Breitbandausbau: Bundesregierung kämpft für lockere Telekom-Regulierung

Andreas Frischholz 60 Kommentare
Breitbandausbau: Bundesregierung kämpft für lockere Telekom-Regulierung
Bild: R/DV/RS | CC BY 2.0

Die noch amtierende Bundesregierung setzt sich bei der EU dafür ein, die Regulierung für die Deutsche Telekom im Breitbandmarkt zu lockern. Das meldet der Spiegel in der aktuellen Ausgabe. Momentan wird in Brüssel über die Reform für den europäischen Telekommunikationsmarkt verhandelt.

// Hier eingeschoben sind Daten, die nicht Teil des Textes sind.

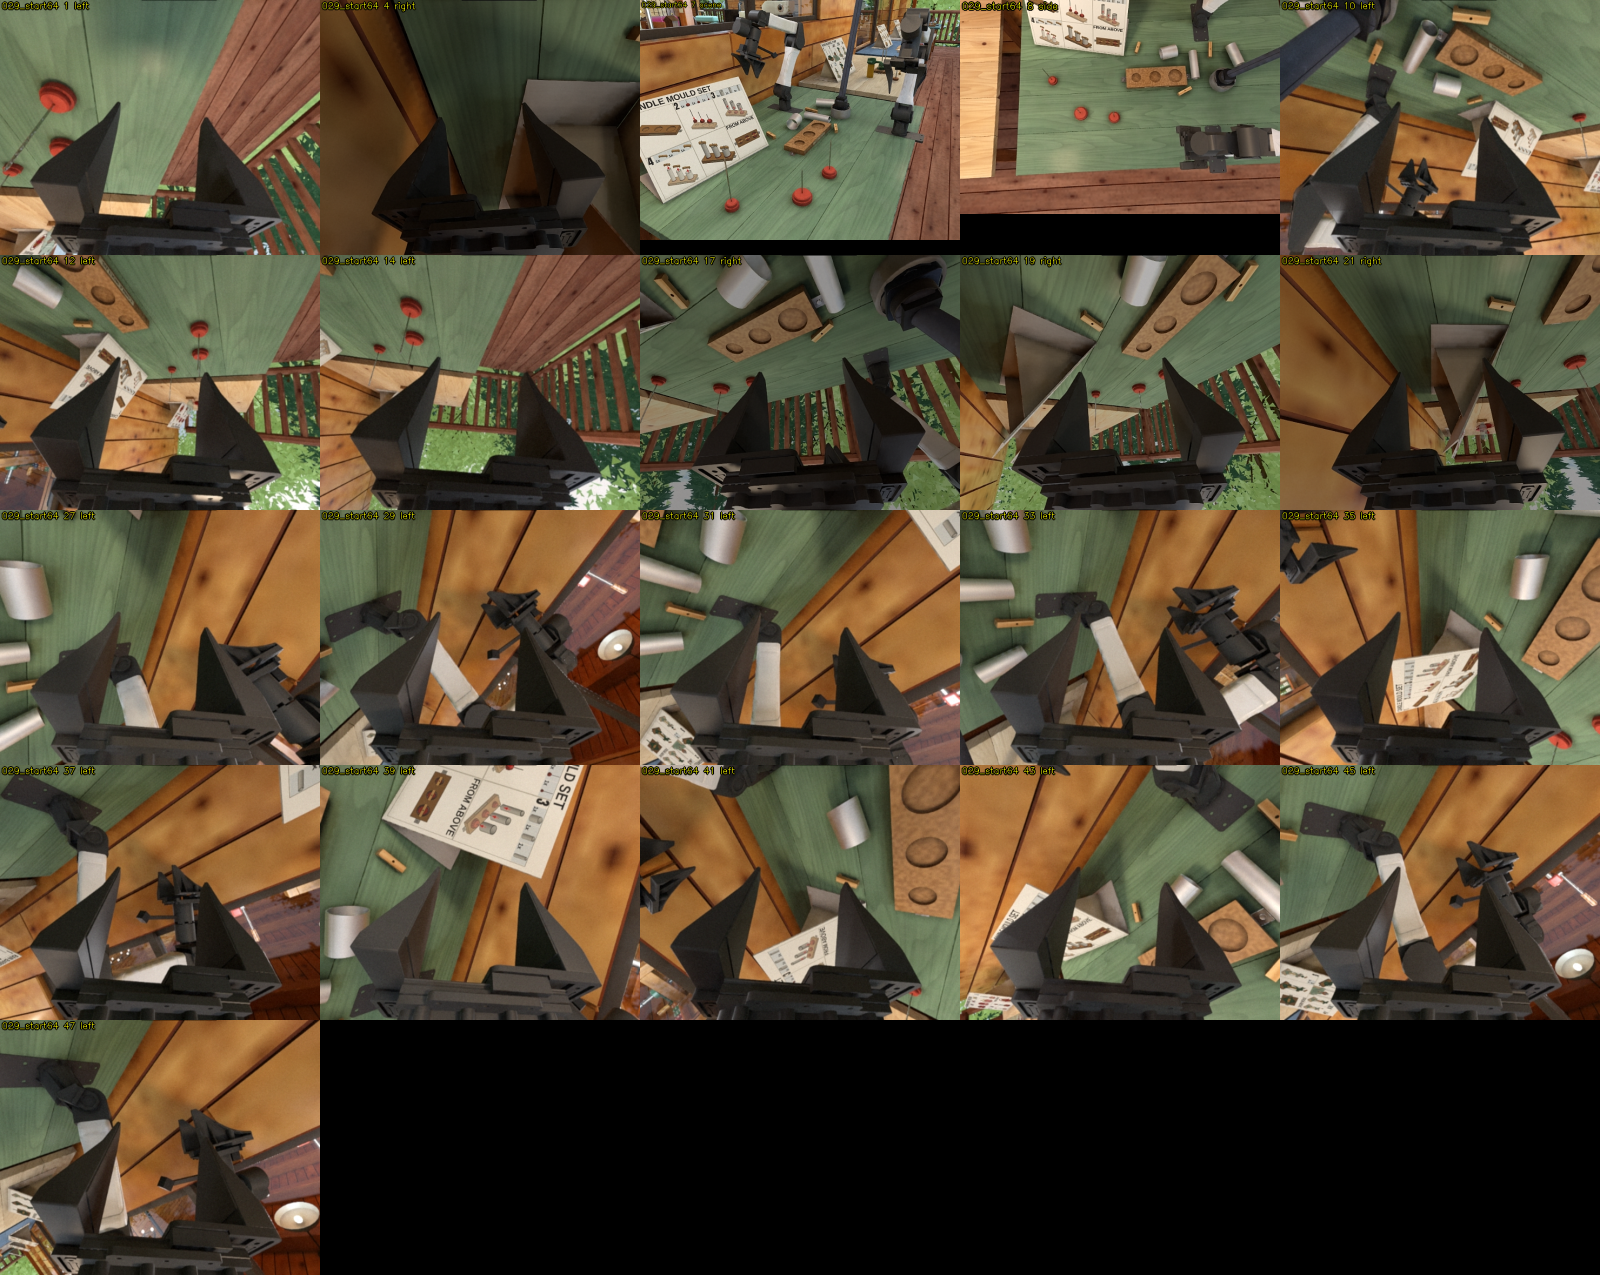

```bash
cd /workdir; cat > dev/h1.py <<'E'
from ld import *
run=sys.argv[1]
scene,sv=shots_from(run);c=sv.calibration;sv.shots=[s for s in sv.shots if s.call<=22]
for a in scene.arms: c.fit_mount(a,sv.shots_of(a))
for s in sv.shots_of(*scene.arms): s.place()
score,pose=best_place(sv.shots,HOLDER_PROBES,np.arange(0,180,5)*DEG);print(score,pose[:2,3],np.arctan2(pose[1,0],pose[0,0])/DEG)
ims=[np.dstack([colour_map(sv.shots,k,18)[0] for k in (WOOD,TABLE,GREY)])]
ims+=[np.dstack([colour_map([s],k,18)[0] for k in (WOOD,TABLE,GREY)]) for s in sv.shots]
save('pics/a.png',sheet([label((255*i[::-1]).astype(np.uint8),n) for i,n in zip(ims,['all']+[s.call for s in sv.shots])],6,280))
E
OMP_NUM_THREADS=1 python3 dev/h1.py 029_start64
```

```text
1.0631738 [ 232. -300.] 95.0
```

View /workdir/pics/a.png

Demnach hat die Bundesregierung für den Entwurf des Europäischen Rats durchgesetzt, dass große Telekommunikationsanbieter wie die Deutsche Telekom bei einzelnen Ausbauprojekten für vier bis sieben Jahre von der Regulierung befreit werden. Solche Konzerne müssen Wettbewerbern zwar noch eine Beteiligung anbieten, verpflichtend wäre eine Kooperation allerdings nicht.

Ein Sprecher des Wirtschaftsministeriums rechtfertige die Maßnahme auf Anfrage des Spiegel als notwendig, um den Breitbandausbau in Regionen voranzutreiben, die für Unternehmen ansonsten nicht rentabel wären. Erst durch die „Regulierungserleichterungen“ für „begrenzte Zeit“ wäre das finanziell attraktiver.

Die Telekom selbst fordert eine lockere Regulierung seit geraumer Zeit. Jürgen Grützner, Geschäftsführer vom alternativen Provider-Verband VATM, spricht hingegen von einer „Lex Telekom“, auf den „letzten Metern“ versuche die Bundesregierung nochmals „Fakten zu schaffen“.

Eine Regulierung für die Ex-Monopolisten

Ohnehin schwelt schon länger der Streit über die Rolle der großen Provider in Europa, wie zuletzt Heise Online berichtete. Das betrifft etwa die „Ex-ante-Regulierung“, die für die Telekom in Deutschland gilt. In der Praxis bedeutet das: Die Bundesnetzagentur legt Preise für Vorleistungsprodukte fest, die Wettbewerber kaufen können, um einen Anschluss über das Netz der Telekom zu schalten. Die Bundesregierung soll sich in Brüssel aber dafür eingesetzt haben, dass Behörden wie die Bundesnetzagentur im Sinne einer „Ex-post-Regulierung“ erst eingreifen, wenn es zu Wettbewerbsverstößen kommt.

Noch ist die Reform aber nicht beschlossen. Der Europäische Rat muss sich noch mit der EU-Kommission und dem Parlament auf einen gemeinsamen Entwurf einigen.

Verhältnis zwischen Bund und Telekom stets umstritten

Dass die Bundesregierung sich für die Telekom einsetzt, provoziert immer wieder Vorwürfe – allein schon, weil die Telekom immer noch das dominante Unternehmen im deutschen Breitbandmarkt ist und der Bund noch 32 Prozent der Telekom-Aktien hält. Daher fordern sowohl alternative Provider als auch einige Vertreter aus der Politik, der Bund soll die Anteile verkaufen und die Erlöse in den Breitbandausbau investieren.